Dispersal of radicals in Tbilisi. Photo: Irakli Gedenidze / Reuters

The police completed the dispersal of the protest action on Rustaveli Avenue in Tbilisi by the morning of November 30.

Law enforcement officers pushed the demonstrators to the Rustaveli metro station, taking them into a cordon. There were mass detentions.

It was the second night of protests after the government announced the freezing of EU accession negotiations.

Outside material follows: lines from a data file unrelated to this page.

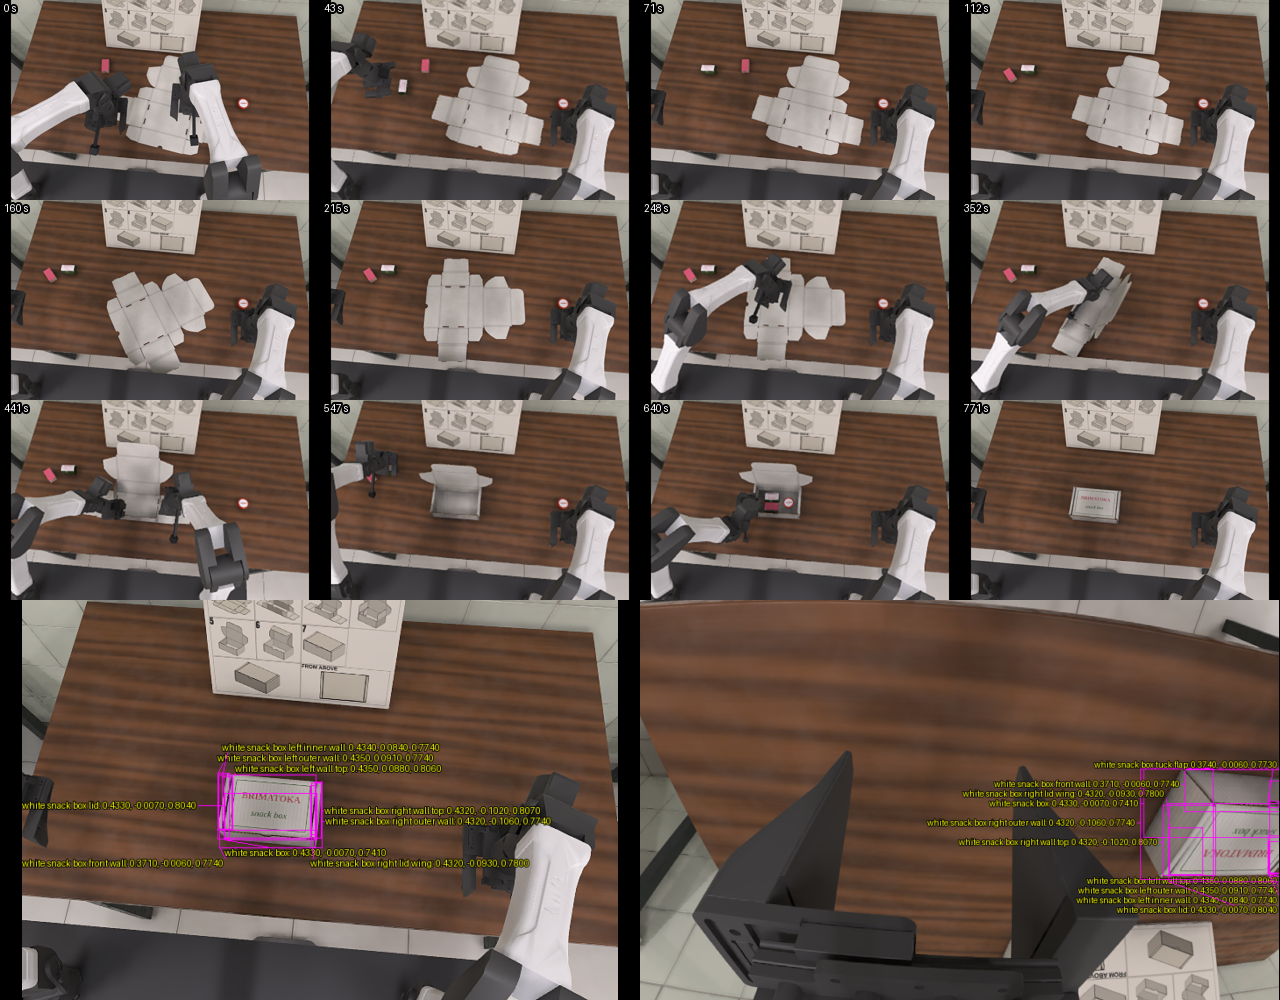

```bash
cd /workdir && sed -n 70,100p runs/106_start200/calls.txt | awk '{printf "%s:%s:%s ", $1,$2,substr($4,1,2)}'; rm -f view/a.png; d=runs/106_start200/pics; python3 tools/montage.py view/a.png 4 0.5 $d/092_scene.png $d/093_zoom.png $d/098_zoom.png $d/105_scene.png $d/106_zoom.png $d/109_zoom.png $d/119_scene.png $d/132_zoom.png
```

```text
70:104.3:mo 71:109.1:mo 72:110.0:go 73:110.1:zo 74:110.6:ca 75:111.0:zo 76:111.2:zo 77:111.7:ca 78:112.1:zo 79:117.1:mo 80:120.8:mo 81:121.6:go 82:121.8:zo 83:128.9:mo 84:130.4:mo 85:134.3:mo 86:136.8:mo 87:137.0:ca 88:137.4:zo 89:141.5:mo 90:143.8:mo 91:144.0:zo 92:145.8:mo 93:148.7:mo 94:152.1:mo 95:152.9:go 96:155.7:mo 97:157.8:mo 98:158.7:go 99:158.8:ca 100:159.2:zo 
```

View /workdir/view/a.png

The media reported "a lot of victims" from among the protesters.

Utilities are working on Rustaveli. They are dismantling the remains of the barricades that the demonstrators built from benches, garbage cans, rental scooters and other items. From there, they periodically fired New Year's fireworks in the direction of the police. In response, tear gas capsules flew from the cordon.

The Georgian Interior Ministry confirmed the detention of 107 people during the crackdown. As a result of the violent actions of the protesters, 10 employees of the Ministry of Internal Affairs were injured. One of the security forces remains in the hospital with burns of varying degrees.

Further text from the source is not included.